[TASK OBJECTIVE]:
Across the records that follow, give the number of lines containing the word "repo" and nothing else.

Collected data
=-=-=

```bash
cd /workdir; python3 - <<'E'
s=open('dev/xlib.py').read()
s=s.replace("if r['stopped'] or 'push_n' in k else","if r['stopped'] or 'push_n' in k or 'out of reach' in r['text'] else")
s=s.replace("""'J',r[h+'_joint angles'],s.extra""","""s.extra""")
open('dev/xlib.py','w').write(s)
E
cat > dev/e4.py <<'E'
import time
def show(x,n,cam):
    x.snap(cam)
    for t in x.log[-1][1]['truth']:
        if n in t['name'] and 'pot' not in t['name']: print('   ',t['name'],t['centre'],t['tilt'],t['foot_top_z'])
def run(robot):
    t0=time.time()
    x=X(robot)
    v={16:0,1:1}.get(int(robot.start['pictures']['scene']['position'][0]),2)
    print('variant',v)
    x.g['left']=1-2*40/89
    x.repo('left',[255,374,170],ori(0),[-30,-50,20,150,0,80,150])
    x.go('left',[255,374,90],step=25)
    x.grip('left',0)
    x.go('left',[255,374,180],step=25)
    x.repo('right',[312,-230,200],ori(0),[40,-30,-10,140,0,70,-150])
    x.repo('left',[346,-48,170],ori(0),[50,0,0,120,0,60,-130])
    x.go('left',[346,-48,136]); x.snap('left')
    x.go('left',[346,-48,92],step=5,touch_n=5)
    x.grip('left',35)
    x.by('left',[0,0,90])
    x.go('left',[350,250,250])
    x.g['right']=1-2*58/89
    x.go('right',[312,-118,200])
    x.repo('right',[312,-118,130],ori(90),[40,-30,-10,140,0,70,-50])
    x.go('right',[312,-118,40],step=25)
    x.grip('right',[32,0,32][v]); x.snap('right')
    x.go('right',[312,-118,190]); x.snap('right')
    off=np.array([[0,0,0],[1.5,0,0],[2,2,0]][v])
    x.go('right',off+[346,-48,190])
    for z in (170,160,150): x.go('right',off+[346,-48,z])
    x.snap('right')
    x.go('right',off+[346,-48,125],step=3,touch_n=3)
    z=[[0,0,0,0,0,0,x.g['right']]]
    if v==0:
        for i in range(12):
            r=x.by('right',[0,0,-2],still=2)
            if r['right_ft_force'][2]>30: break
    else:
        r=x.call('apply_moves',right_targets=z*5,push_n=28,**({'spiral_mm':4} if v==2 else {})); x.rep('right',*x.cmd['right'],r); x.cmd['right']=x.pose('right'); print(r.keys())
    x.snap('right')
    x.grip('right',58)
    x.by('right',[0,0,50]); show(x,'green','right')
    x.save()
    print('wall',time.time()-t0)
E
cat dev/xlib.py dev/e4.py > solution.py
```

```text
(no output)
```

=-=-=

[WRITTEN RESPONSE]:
4